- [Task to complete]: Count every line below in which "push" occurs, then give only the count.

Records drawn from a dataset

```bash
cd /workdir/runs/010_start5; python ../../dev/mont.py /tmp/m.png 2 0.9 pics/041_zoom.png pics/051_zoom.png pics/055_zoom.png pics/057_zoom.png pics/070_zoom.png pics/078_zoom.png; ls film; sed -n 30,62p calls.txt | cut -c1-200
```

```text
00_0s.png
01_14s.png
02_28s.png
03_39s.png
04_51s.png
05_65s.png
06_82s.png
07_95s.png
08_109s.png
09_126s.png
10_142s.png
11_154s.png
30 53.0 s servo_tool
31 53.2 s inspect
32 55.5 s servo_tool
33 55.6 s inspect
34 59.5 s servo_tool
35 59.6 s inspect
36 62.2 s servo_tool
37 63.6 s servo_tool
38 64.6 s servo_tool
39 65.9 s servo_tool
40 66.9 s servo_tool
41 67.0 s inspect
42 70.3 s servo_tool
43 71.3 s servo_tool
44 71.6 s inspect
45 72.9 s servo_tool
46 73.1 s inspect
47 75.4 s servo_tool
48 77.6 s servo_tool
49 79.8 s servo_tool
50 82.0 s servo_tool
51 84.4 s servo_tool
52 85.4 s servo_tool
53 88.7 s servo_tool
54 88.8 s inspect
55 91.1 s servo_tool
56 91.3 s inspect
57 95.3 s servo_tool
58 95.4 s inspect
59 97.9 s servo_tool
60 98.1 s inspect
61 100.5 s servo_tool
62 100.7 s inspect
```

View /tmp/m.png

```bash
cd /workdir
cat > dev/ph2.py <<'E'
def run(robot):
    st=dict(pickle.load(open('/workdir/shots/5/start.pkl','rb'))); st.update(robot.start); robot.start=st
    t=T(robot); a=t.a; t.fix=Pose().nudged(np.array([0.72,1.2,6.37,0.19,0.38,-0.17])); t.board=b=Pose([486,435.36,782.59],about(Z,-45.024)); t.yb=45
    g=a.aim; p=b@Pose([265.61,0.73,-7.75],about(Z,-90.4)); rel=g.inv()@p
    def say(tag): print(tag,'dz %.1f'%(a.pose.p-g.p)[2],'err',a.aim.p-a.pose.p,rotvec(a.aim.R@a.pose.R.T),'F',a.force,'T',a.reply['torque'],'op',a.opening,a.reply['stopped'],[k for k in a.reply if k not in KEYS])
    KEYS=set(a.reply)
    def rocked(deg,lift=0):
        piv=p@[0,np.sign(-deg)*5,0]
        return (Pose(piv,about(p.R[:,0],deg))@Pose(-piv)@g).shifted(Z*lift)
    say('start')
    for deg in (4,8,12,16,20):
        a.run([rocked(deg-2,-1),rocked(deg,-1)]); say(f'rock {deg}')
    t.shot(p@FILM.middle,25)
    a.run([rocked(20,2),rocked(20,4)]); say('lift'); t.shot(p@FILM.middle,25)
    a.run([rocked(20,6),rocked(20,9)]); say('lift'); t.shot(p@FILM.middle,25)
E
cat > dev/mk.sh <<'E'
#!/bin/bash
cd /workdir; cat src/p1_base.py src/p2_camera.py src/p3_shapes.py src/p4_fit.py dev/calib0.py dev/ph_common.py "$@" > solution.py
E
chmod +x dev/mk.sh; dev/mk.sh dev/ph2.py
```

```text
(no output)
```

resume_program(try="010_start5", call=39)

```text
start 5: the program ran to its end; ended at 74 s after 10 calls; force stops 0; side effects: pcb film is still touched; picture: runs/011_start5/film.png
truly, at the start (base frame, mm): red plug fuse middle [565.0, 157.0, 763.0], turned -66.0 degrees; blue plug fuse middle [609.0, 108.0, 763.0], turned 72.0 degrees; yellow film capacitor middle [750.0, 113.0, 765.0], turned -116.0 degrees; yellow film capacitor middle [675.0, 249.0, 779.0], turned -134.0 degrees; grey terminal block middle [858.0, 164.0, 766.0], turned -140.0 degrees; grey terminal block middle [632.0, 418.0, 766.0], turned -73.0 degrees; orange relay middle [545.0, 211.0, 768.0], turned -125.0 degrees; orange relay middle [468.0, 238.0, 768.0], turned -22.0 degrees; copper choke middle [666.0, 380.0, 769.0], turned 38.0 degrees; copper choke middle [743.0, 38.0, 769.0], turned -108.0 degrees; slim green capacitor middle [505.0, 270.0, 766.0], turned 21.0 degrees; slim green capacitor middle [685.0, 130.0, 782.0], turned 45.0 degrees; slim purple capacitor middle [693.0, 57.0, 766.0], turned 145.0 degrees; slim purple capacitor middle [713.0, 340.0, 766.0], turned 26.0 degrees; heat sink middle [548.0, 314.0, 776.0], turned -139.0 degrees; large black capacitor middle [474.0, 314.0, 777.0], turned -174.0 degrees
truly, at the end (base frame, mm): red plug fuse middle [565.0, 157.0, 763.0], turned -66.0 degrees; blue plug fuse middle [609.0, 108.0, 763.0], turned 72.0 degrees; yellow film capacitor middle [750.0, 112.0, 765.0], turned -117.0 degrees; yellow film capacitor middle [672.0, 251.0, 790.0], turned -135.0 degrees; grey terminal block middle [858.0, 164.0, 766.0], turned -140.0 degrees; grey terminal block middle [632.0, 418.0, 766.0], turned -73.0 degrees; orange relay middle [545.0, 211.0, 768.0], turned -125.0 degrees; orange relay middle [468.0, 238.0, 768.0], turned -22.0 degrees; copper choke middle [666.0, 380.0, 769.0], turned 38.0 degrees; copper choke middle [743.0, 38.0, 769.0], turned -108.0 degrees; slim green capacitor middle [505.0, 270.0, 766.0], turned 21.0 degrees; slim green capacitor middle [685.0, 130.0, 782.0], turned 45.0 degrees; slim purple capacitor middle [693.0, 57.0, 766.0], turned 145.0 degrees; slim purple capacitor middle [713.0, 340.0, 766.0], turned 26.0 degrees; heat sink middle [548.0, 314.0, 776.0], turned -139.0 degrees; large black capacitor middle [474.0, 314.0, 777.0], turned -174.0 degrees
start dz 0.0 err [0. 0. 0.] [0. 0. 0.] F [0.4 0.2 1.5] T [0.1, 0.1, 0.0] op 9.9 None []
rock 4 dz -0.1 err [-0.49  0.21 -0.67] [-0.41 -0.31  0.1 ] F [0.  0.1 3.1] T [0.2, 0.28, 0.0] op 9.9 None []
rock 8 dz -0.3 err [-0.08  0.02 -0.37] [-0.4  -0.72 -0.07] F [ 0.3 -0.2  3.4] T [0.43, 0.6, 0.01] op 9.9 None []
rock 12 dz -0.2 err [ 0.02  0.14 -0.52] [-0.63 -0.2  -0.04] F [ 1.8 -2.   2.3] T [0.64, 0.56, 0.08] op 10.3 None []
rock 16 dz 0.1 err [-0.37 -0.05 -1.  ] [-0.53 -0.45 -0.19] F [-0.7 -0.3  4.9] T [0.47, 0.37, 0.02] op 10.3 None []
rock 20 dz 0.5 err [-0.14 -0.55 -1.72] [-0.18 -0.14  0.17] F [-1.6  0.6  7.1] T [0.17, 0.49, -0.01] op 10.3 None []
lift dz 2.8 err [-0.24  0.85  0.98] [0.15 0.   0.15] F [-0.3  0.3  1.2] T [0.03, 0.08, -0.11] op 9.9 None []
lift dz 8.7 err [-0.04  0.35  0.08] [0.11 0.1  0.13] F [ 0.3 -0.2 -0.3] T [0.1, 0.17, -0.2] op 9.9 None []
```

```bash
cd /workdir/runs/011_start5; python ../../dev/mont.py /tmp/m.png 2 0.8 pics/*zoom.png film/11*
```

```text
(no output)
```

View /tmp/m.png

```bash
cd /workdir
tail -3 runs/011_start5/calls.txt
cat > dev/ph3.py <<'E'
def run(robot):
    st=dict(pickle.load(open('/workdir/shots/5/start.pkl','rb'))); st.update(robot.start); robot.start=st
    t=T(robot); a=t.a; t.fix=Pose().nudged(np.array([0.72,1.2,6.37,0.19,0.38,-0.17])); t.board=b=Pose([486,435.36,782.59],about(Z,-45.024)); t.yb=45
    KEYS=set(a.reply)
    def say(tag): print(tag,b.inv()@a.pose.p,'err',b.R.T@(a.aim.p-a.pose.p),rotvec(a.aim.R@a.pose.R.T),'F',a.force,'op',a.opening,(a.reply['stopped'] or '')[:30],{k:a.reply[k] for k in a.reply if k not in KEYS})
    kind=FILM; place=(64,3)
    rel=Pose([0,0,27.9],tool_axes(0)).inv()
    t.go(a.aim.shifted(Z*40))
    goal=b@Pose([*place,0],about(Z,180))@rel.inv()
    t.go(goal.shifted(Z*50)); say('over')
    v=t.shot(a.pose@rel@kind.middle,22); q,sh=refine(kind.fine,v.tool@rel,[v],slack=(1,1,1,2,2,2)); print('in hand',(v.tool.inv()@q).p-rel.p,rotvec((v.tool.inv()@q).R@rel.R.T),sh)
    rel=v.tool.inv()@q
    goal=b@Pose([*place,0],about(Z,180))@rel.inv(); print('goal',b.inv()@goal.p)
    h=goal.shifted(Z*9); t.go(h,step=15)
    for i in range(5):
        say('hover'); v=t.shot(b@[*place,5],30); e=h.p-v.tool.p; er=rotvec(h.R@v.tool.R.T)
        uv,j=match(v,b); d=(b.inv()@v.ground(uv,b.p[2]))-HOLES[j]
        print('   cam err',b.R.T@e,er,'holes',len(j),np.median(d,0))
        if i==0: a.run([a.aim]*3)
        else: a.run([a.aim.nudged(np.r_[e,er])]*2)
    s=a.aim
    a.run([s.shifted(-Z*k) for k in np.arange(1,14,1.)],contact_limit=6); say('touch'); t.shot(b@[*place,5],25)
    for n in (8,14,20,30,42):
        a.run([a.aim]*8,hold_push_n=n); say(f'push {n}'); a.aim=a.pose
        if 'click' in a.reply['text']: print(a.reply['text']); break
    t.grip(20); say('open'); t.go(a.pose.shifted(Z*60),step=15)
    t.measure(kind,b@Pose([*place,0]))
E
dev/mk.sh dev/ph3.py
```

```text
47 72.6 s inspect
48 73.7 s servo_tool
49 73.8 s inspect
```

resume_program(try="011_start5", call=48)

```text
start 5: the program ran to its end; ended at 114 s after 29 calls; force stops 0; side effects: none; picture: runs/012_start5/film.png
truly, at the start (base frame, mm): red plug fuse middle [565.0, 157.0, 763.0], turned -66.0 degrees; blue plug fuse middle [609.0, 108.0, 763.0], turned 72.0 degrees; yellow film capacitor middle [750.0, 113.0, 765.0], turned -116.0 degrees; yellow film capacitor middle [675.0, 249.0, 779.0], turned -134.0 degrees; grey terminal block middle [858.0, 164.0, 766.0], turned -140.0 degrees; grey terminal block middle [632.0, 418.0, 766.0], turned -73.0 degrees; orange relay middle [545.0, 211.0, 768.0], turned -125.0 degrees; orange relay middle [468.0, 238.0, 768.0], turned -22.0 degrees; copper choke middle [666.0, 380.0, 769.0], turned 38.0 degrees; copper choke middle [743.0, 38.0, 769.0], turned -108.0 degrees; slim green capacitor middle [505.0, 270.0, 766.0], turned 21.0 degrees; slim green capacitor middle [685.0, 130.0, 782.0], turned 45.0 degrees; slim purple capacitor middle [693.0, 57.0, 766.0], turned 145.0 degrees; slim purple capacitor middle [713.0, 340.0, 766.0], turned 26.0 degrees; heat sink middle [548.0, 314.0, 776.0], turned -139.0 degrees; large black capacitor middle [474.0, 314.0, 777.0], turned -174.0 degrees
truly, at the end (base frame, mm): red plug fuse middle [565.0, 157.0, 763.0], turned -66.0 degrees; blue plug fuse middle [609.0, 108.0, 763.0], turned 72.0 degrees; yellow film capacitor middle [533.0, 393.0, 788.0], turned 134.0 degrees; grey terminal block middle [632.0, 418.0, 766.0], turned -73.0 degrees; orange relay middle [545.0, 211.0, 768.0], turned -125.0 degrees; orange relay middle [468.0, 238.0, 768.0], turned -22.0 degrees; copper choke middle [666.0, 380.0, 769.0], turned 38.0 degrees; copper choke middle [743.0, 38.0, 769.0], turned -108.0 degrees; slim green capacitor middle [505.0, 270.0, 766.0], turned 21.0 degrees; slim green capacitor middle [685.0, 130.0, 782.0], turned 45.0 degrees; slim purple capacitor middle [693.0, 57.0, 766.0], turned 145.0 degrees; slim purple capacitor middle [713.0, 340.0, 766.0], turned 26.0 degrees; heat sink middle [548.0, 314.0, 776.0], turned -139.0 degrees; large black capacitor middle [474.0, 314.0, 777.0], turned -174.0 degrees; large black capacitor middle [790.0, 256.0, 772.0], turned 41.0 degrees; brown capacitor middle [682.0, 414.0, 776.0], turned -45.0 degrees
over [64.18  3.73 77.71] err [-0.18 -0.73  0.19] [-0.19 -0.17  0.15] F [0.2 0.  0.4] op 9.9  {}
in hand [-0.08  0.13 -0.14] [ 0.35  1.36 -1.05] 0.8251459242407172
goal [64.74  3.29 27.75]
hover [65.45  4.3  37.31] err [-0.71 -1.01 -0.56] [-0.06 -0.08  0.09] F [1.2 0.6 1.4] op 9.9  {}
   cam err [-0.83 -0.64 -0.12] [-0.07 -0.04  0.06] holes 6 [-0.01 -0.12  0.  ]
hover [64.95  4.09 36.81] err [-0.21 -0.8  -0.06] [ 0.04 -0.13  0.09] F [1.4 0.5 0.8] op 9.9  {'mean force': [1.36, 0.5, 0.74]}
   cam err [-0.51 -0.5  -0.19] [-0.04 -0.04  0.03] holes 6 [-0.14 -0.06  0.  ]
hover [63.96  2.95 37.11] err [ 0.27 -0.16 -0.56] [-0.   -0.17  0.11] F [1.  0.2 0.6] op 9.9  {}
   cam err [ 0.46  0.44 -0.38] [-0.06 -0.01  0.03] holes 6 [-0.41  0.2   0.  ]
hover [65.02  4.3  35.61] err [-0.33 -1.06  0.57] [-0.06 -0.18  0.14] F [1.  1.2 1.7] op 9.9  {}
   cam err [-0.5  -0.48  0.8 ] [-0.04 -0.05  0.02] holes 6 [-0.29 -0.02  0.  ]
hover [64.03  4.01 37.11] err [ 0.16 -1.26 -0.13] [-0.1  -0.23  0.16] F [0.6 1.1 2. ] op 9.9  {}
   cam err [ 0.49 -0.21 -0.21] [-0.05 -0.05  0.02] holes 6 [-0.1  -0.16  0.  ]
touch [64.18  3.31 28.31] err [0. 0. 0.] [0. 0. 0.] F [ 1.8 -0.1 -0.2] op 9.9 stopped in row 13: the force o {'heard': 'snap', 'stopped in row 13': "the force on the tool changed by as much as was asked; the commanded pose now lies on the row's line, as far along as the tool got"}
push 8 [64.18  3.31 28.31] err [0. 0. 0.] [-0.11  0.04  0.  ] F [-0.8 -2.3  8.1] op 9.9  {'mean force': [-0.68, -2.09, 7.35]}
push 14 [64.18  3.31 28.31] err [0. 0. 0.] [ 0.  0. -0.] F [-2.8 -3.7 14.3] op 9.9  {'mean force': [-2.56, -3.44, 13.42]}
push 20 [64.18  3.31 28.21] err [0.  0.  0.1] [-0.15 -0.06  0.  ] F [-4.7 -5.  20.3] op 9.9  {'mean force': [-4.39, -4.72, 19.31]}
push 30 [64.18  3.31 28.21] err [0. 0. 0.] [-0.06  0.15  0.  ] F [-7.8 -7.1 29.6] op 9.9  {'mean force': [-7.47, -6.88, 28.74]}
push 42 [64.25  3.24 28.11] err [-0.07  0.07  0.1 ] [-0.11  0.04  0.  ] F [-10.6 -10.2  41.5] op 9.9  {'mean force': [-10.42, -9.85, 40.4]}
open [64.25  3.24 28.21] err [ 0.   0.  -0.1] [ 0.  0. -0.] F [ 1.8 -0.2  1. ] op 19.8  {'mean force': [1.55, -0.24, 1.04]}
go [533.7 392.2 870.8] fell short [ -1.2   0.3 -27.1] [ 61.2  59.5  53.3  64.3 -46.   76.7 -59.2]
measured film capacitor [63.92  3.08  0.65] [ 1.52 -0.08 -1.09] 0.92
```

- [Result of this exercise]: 6